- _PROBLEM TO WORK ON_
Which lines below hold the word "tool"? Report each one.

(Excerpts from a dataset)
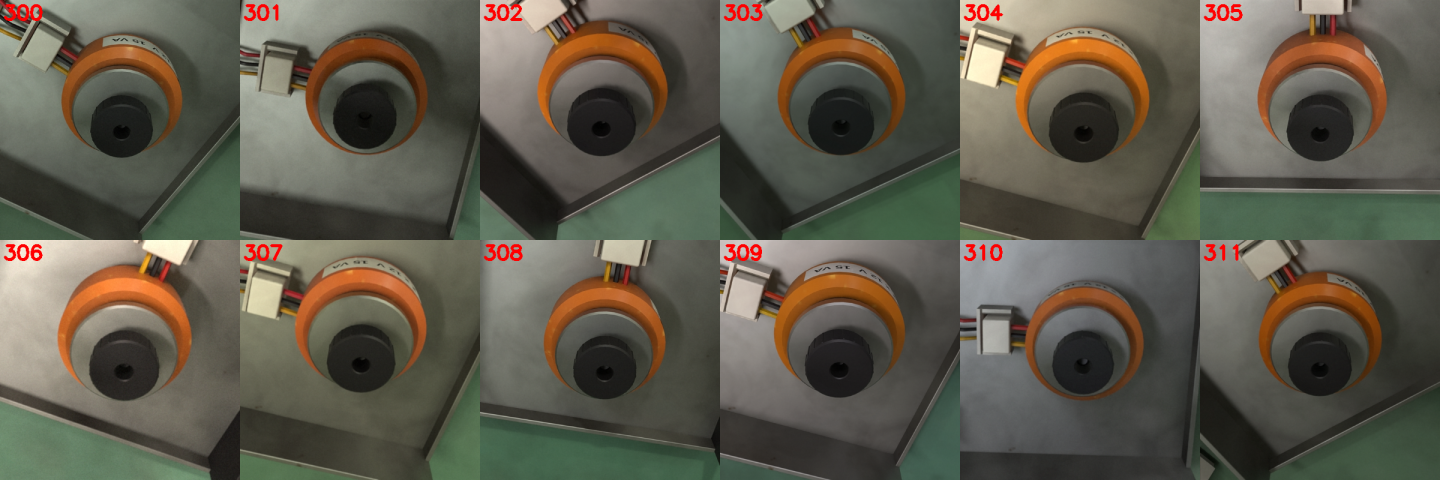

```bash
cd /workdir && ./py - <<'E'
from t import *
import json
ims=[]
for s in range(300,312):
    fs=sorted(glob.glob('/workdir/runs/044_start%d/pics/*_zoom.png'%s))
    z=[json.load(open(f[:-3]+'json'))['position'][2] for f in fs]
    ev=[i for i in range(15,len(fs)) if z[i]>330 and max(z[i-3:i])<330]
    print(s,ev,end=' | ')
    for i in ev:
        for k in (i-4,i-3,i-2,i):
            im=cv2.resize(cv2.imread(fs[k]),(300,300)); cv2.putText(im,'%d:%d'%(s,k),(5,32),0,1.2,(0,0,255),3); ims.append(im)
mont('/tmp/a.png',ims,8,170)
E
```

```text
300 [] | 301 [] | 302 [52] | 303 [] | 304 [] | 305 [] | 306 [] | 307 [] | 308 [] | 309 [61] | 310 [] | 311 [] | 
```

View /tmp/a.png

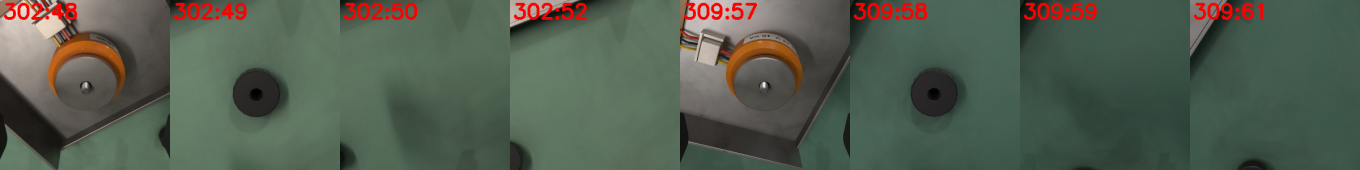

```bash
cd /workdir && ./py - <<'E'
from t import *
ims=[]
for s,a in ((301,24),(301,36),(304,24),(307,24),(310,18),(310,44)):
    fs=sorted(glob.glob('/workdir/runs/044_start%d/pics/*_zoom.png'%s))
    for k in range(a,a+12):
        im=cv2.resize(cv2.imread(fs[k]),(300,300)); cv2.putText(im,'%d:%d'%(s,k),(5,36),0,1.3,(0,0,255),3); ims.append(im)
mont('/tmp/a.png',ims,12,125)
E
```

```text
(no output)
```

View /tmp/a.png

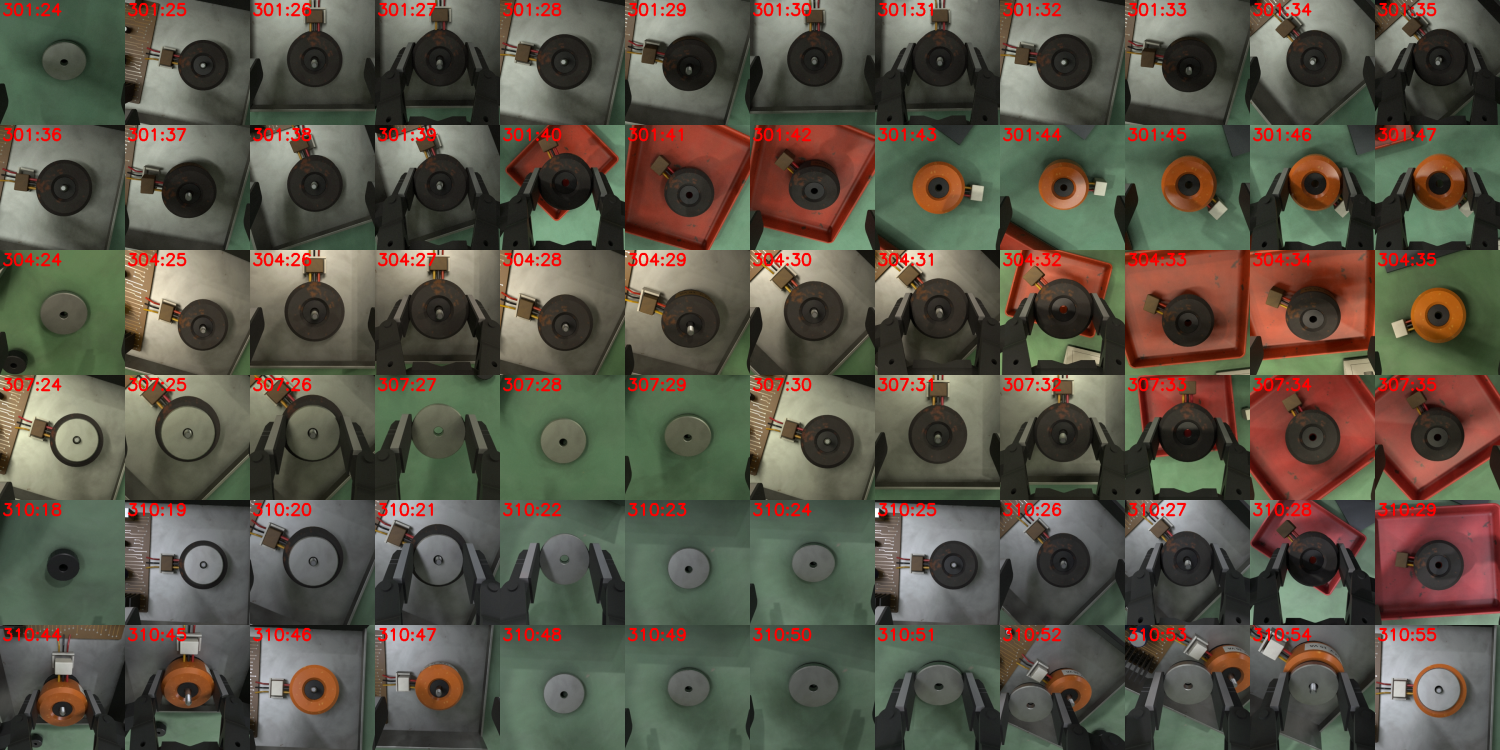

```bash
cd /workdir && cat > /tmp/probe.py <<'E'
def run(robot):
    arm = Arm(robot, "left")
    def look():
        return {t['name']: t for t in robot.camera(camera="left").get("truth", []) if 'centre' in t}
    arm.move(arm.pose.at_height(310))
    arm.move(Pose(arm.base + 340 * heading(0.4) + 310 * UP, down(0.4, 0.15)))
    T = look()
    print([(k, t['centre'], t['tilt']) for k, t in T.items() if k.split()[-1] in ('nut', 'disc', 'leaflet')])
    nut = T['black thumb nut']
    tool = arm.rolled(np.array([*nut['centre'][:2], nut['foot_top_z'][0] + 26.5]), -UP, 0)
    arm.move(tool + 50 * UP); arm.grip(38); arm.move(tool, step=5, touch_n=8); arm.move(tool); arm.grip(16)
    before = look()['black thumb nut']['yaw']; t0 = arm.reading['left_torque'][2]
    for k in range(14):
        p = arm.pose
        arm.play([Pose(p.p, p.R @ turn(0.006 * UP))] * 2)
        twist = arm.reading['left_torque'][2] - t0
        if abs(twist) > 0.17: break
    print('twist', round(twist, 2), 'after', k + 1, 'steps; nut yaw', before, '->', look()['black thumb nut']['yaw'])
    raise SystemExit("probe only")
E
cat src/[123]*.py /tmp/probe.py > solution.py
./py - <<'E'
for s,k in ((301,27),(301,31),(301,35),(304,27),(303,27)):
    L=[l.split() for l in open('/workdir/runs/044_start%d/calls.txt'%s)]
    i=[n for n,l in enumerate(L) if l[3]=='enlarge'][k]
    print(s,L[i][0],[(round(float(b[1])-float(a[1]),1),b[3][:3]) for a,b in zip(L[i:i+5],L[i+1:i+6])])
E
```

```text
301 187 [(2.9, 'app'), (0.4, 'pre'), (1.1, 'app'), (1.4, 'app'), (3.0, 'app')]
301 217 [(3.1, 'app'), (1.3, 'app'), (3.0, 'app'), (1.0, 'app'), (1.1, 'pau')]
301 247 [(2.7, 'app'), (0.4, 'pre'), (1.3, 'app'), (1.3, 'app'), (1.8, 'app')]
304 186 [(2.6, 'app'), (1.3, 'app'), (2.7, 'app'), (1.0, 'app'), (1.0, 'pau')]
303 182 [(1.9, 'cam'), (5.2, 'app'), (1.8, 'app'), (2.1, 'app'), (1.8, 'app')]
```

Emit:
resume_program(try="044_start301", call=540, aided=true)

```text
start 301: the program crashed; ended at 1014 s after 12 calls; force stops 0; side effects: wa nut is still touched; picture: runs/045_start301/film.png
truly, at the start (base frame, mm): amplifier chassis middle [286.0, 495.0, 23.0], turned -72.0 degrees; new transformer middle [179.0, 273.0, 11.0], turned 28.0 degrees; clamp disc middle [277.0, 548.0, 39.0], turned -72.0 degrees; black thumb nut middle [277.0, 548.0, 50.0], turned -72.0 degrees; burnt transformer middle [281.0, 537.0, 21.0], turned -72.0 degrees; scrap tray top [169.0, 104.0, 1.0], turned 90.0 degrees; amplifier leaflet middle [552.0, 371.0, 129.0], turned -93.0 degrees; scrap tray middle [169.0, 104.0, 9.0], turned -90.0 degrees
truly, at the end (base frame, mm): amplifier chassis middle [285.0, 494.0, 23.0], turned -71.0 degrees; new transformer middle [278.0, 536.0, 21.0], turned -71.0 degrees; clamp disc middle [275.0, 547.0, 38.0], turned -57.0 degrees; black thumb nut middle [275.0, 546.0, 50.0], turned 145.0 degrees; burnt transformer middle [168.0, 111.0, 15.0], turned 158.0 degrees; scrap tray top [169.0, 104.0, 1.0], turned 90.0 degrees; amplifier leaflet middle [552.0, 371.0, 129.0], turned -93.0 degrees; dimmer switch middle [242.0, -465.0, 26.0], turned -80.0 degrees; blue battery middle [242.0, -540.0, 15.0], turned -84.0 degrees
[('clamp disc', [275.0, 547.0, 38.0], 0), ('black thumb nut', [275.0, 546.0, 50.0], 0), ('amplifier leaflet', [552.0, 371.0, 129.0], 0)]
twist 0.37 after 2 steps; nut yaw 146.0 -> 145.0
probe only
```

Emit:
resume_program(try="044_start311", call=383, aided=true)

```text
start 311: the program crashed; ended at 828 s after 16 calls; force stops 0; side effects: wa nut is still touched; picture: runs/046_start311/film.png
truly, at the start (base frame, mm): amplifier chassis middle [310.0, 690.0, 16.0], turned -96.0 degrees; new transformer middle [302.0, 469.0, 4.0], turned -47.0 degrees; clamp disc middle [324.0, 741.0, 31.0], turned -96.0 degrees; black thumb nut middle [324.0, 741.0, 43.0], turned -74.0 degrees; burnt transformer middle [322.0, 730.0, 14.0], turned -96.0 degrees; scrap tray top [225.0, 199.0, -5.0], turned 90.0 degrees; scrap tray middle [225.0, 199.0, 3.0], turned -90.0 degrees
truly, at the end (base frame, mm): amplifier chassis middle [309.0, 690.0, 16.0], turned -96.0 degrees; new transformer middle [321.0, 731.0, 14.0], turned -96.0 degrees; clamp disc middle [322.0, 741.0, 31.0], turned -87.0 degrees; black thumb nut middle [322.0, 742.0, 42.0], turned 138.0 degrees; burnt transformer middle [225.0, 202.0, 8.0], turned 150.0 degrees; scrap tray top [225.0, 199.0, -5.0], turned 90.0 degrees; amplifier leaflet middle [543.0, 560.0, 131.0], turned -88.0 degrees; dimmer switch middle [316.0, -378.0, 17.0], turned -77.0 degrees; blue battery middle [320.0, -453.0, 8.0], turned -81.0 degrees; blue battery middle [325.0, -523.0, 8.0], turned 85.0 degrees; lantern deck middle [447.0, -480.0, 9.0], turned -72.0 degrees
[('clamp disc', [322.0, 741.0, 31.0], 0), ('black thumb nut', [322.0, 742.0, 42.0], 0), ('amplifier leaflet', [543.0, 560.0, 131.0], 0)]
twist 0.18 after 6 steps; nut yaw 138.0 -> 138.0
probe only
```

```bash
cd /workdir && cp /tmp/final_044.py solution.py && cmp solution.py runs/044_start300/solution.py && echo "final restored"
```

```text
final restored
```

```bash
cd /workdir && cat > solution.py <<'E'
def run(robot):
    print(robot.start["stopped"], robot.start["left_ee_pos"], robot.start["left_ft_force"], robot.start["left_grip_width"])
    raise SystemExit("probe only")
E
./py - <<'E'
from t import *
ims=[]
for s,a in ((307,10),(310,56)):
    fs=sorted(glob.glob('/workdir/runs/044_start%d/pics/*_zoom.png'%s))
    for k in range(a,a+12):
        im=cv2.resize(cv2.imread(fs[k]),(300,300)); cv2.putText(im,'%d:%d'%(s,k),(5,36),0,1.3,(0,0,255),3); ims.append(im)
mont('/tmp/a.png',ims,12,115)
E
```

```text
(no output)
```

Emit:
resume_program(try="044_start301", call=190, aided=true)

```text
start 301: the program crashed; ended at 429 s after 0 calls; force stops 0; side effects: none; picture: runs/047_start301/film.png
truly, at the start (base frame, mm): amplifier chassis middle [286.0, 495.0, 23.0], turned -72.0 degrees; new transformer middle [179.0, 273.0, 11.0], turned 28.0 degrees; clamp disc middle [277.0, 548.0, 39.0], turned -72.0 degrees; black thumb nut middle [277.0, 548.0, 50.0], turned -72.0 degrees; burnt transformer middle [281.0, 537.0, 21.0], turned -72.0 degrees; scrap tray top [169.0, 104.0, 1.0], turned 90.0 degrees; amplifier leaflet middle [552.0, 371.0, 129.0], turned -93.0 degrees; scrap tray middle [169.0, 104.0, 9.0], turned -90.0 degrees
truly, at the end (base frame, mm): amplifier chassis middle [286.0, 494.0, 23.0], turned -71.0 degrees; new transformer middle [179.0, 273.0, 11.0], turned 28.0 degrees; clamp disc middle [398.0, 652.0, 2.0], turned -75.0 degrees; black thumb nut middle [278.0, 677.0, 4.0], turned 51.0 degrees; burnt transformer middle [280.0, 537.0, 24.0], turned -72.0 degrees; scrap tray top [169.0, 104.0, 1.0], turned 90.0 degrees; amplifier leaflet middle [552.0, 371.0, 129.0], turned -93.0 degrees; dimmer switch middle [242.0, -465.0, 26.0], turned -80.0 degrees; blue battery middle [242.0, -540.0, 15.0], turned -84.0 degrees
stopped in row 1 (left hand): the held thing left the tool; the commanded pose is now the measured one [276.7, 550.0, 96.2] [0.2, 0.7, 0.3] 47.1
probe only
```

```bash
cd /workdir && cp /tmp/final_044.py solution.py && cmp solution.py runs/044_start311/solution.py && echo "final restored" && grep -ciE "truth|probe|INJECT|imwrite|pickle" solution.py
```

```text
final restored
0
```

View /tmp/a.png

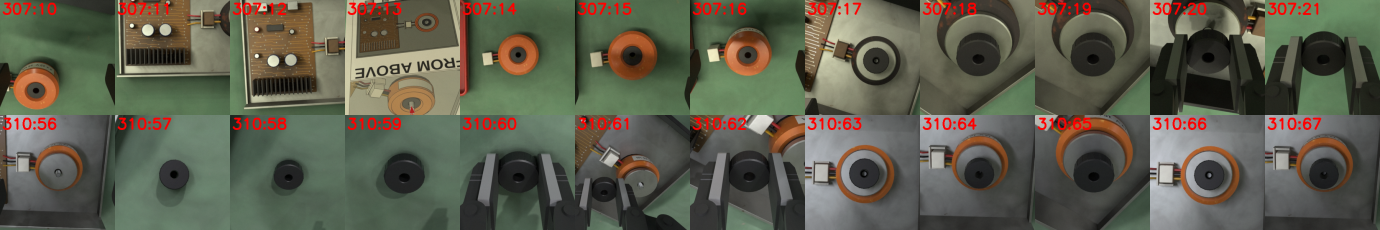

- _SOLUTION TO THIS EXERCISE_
    tool = arm.rolled(np.array([*nut['centre'][:2], nut['foot_top_z'][0] + 26.5]), -UP, 0)
    arm.move(tool + 50 * UP); arm.grip(38); arm.move(tool, step=5, touch_n=8); arm.move(tool); arm.grip(16)
stopped in row 1 (left hand): the held thing left the tool; the commanded pose is now the measured one [276.7, 550.0, 96.2] [0.2, 0.7, 0.3] 47.1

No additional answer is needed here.